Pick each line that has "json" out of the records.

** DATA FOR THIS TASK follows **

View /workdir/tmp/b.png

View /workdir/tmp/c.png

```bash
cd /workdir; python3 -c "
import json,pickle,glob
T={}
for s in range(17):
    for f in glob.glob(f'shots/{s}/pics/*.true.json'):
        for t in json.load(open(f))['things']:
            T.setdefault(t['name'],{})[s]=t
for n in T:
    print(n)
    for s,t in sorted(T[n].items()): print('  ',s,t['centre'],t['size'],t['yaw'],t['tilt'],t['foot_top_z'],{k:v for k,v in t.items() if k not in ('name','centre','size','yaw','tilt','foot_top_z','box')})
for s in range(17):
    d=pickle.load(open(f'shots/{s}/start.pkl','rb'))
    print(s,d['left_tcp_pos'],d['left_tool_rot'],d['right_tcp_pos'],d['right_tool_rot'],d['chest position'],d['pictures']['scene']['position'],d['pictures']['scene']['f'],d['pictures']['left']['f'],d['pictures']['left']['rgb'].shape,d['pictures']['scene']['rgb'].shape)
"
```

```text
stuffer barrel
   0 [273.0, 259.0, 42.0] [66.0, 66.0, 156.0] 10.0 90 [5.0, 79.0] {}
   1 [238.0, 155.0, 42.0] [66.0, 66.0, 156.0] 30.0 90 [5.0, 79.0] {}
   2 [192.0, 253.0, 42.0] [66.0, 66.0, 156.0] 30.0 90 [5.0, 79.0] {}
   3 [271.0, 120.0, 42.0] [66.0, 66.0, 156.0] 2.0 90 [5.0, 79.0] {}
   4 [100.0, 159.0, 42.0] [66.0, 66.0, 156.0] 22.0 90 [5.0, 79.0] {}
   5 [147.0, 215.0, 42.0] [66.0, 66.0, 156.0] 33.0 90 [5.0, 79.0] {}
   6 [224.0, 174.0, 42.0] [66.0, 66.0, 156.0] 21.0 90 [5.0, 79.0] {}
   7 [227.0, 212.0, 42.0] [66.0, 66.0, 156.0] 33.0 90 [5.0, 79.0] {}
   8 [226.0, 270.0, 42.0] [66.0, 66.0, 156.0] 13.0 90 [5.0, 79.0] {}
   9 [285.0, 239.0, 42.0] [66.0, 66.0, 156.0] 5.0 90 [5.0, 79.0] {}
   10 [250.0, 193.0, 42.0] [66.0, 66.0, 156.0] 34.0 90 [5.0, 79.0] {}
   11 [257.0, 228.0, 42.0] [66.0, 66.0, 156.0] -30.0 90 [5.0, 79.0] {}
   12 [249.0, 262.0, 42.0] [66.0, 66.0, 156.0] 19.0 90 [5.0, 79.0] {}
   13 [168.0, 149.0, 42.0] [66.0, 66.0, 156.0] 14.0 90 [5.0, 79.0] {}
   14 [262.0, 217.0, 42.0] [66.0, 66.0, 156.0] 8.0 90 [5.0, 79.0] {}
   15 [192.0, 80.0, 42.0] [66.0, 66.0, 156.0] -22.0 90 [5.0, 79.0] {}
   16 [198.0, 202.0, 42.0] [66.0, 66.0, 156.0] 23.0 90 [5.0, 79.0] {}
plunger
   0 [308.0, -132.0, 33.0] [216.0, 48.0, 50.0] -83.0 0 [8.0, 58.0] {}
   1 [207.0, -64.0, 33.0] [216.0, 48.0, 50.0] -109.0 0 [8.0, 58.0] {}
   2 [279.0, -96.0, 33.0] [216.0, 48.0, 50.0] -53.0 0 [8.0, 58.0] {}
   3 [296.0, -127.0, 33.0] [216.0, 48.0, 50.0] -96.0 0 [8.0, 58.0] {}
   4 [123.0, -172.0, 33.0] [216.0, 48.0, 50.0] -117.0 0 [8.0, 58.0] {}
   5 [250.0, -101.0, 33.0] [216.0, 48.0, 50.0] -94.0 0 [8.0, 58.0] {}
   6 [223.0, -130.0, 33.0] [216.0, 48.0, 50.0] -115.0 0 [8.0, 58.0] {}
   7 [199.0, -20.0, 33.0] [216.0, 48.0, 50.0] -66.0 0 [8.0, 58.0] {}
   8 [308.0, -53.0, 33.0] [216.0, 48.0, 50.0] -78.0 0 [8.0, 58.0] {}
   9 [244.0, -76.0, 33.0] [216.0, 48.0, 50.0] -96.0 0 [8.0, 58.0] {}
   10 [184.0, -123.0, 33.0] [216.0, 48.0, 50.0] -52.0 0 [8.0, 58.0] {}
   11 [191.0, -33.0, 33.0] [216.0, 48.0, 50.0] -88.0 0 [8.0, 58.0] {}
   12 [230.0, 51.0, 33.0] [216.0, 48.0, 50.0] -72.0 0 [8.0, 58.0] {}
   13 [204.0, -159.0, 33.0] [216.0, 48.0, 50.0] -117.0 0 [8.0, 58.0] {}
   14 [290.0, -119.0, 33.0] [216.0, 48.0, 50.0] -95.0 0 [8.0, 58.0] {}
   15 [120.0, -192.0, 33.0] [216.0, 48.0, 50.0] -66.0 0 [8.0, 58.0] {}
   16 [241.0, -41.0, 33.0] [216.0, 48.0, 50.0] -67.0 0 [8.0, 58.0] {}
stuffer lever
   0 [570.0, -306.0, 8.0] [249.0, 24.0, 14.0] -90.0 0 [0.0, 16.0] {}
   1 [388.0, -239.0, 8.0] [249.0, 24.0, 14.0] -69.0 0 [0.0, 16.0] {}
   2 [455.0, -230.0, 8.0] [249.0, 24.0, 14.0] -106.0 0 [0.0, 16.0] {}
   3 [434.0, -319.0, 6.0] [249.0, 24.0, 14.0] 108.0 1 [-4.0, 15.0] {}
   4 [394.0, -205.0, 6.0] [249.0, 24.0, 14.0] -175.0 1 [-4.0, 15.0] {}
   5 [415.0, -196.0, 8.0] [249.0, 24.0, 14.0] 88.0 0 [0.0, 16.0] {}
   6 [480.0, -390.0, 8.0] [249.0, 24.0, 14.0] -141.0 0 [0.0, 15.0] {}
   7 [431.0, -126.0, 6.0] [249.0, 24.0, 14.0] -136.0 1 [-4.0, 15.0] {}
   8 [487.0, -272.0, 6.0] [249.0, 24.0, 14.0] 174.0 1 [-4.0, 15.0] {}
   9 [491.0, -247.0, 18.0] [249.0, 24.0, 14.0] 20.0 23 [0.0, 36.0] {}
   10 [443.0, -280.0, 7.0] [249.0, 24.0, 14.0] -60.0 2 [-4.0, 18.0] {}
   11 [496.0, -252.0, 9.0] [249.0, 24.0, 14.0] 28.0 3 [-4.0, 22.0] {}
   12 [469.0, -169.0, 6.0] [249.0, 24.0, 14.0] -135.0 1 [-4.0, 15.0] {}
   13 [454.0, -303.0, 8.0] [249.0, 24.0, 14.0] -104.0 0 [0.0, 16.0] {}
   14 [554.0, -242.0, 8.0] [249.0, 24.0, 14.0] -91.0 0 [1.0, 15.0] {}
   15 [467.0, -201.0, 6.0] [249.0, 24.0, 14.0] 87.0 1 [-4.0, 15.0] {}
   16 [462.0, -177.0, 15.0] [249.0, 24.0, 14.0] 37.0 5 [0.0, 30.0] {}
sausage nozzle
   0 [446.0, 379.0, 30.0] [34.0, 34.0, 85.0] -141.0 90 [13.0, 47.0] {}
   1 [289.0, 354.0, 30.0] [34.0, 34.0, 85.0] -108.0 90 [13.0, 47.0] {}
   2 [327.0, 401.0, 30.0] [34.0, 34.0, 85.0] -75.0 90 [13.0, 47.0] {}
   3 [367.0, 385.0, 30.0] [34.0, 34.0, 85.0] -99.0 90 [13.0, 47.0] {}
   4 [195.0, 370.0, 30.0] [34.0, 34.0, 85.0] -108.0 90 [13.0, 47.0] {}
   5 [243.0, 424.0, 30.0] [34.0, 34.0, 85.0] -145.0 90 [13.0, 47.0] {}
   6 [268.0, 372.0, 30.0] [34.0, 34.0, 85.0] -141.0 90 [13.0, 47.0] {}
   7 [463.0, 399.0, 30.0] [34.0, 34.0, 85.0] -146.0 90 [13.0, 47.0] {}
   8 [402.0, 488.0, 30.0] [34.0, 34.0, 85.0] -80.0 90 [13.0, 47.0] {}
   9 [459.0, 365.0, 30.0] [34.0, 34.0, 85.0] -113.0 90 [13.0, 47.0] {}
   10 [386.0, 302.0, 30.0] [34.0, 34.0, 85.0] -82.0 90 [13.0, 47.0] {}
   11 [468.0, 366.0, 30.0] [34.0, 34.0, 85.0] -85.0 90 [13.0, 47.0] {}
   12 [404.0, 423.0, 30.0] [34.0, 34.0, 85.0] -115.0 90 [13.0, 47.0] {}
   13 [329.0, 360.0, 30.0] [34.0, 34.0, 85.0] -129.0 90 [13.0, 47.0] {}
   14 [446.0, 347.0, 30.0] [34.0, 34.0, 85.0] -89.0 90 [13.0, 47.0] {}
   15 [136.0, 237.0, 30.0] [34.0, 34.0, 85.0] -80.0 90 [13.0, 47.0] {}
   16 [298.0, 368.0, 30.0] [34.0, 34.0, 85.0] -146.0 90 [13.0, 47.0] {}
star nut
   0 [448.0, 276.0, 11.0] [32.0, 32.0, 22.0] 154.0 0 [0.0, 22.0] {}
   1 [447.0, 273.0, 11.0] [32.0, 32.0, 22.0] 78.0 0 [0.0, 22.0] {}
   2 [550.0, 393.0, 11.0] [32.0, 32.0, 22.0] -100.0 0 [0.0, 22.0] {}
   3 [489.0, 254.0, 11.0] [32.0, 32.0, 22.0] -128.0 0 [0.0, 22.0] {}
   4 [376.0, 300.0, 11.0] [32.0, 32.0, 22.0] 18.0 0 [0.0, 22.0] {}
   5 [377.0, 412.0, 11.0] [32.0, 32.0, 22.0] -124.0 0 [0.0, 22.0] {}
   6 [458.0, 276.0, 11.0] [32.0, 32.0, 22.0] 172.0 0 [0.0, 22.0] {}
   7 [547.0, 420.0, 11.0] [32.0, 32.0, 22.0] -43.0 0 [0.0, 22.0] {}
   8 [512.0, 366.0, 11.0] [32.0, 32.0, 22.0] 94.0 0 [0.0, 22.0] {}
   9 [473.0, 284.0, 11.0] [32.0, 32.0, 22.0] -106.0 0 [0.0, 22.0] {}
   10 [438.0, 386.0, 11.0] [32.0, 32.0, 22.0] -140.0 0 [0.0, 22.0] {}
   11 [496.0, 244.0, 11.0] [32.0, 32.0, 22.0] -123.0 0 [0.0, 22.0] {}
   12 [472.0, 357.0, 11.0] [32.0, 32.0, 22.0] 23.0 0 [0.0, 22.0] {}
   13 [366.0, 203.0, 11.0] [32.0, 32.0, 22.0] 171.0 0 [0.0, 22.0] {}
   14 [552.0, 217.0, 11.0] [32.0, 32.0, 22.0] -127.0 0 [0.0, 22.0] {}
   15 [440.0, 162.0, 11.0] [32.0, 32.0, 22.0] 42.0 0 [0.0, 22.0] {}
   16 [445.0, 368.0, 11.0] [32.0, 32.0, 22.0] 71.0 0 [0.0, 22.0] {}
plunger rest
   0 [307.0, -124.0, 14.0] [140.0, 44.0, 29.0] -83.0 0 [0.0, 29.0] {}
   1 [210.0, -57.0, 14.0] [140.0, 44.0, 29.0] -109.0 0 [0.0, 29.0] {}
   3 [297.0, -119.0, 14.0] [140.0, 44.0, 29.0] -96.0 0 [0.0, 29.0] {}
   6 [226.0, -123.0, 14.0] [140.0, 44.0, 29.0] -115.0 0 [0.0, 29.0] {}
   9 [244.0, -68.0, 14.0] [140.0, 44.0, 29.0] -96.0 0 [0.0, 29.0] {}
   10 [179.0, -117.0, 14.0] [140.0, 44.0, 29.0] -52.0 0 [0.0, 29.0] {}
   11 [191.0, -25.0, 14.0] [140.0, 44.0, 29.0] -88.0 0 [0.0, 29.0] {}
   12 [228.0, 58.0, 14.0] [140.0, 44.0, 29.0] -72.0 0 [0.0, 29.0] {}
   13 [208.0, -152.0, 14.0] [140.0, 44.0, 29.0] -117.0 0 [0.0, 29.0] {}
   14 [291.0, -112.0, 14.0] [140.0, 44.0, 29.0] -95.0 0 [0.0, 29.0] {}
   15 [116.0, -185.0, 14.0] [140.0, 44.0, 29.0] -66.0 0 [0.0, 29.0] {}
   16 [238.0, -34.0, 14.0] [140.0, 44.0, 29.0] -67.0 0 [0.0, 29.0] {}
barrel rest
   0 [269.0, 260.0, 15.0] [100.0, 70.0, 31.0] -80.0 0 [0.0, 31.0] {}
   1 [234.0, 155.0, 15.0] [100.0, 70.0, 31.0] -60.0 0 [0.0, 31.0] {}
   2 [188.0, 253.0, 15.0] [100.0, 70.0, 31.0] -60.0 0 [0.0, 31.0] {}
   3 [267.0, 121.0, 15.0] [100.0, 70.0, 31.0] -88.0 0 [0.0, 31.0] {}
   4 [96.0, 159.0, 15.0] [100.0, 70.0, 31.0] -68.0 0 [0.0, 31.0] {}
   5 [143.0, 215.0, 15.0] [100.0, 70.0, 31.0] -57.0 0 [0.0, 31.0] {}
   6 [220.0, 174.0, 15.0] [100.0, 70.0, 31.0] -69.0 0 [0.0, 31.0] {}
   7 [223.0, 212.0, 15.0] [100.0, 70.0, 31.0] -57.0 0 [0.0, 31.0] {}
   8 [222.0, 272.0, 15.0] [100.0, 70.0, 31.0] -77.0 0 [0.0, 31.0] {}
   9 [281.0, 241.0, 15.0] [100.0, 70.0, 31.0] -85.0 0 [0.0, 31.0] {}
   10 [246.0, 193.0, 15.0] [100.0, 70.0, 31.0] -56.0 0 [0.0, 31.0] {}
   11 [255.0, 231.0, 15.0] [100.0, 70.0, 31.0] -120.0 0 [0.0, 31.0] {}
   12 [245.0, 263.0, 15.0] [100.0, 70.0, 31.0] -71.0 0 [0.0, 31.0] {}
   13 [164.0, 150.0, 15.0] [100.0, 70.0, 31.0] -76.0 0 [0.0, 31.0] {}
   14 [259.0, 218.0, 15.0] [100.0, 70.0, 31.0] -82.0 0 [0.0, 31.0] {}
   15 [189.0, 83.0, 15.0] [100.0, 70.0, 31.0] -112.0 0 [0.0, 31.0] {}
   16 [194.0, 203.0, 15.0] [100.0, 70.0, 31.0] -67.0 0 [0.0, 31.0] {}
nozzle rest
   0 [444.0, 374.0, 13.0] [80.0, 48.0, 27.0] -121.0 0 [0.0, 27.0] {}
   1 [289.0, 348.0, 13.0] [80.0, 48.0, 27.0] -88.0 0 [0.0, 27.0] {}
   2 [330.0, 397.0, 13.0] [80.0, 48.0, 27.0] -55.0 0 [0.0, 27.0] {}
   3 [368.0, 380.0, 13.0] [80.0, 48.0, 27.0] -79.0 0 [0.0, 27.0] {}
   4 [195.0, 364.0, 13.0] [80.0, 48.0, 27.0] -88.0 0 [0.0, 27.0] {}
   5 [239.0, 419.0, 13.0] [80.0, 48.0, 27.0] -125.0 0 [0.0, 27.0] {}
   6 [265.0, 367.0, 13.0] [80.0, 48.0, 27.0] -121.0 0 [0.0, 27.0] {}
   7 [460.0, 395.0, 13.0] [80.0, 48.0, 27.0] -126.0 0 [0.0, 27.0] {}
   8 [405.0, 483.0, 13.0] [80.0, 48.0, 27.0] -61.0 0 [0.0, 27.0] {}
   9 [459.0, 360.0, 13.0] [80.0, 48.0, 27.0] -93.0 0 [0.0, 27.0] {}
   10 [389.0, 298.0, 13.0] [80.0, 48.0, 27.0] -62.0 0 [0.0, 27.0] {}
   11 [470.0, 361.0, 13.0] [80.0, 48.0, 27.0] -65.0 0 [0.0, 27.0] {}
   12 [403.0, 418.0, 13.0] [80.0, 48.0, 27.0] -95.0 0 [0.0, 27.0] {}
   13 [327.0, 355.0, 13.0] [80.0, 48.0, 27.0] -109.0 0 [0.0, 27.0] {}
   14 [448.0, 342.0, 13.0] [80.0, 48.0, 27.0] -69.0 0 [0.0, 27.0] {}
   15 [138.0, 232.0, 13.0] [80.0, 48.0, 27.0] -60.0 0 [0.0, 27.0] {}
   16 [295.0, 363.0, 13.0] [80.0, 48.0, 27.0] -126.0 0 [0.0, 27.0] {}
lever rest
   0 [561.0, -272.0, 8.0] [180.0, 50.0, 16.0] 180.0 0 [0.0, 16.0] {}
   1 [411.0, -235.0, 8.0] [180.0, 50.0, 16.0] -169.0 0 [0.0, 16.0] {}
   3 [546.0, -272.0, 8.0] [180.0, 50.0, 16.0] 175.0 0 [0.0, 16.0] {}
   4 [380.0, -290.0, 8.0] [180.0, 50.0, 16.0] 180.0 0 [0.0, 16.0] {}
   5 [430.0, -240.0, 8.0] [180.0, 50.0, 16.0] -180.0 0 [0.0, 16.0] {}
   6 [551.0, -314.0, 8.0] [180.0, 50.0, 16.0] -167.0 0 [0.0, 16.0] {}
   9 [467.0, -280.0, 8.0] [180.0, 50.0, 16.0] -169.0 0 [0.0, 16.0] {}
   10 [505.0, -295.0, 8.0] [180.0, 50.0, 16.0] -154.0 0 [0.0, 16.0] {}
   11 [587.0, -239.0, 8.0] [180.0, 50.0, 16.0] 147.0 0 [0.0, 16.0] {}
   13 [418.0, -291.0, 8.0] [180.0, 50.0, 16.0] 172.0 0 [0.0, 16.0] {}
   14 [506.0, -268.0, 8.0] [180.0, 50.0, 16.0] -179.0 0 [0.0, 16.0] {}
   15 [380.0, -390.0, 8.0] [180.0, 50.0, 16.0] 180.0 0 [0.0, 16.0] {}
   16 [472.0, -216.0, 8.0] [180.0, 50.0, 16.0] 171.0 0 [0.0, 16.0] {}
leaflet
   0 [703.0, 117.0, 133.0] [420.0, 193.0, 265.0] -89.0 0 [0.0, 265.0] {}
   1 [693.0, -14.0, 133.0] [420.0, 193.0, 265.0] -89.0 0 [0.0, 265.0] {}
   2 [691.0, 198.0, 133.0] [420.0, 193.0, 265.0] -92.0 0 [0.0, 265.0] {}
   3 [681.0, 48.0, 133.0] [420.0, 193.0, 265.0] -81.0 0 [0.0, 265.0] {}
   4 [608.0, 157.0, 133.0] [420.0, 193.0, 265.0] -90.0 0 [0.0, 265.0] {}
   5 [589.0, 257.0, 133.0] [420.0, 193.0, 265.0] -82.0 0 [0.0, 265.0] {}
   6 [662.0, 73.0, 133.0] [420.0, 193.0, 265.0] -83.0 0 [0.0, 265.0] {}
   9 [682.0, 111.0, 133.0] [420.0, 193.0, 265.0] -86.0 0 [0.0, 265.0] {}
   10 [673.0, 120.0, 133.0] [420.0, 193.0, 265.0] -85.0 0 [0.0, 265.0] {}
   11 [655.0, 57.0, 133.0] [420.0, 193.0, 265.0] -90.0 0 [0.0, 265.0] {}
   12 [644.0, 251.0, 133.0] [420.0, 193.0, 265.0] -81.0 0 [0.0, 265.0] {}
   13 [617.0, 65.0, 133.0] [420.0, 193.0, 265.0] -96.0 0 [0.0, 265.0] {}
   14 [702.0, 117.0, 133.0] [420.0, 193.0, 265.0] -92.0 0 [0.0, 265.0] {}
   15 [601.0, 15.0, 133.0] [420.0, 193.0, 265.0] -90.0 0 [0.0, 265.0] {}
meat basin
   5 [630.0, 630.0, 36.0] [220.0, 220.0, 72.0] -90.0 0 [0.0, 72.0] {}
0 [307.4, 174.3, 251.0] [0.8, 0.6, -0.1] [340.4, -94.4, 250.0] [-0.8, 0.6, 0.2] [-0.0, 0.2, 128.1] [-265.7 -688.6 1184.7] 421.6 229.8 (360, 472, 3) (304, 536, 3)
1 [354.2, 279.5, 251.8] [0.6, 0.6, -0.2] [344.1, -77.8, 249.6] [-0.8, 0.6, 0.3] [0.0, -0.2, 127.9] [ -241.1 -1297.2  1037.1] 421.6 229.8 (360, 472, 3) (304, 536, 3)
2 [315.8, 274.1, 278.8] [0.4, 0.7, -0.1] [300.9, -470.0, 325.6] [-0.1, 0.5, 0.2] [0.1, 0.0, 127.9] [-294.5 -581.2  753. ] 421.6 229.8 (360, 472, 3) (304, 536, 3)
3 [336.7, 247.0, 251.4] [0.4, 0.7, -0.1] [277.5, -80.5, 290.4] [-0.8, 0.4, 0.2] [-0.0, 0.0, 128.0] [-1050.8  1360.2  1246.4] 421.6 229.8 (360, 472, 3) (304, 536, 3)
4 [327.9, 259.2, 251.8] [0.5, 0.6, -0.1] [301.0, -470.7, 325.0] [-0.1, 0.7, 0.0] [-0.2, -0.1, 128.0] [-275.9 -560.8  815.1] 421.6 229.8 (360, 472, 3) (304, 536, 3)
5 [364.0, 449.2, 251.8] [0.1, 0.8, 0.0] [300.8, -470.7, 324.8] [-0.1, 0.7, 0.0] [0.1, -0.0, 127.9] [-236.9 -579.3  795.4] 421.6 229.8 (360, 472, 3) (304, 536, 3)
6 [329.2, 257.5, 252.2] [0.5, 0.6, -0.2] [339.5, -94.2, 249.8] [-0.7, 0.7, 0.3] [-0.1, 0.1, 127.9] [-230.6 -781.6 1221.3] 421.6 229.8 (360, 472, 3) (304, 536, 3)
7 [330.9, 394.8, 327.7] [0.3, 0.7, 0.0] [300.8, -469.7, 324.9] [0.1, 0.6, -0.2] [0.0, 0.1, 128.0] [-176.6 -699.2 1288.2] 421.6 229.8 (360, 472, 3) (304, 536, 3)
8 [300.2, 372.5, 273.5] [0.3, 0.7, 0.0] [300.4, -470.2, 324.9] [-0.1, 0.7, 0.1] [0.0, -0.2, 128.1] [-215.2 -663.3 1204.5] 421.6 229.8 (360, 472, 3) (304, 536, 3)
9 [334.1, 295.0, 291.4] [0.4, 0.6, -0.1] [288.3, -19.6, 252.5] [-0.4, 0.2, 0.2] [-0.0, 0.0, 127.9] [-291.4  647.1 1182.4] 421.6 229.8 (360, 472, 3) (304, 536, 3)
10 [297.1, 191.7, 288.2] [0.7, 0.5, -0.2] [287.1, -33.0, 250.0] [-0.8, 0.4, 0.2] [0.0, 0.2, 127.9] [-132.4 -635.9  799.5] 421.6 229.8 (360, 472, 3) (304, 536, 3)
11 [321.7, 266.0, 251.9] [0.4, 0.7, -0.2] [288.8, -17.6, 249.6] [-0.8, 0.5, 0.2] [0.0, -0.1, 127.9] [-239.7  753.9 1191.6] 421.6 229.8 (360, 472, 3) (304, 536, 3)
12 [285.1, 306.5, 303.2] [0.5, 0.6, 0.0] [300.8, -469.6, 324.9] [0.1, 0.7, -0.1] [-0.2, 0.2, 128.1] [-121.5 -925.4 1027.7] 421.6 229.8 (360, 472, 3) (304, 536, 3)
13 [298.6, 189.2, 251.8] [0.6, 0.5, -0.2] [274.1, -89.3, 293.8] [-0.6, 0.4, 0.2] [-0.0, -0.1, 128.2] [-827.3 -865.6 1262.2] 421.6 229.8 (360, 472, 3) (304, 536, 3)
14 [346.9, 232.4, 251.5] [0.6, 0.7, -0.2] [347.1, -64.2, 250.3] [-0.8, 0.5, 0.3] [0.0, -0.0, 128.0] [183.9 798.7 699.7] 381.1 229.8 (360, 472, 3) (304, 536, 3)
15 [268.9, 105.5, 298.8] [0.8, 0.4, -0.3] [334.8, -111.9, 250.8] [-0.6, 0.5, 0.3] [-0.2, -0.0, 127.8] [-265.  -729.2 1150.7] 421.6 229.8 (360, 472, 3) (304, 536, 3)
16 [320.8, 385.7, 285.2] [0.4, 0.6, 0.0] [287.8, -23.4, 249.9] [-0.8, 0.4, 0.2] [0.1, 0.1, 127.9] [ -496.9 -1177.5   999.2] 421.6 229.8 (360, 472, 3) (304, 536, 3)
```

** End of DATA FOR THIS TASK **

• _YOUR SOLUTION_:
import json,pickle,glob
    for f in glob.glob(f'shots/{s}/pics/*.true.json'):
        for t in json.load(open(f))['things']:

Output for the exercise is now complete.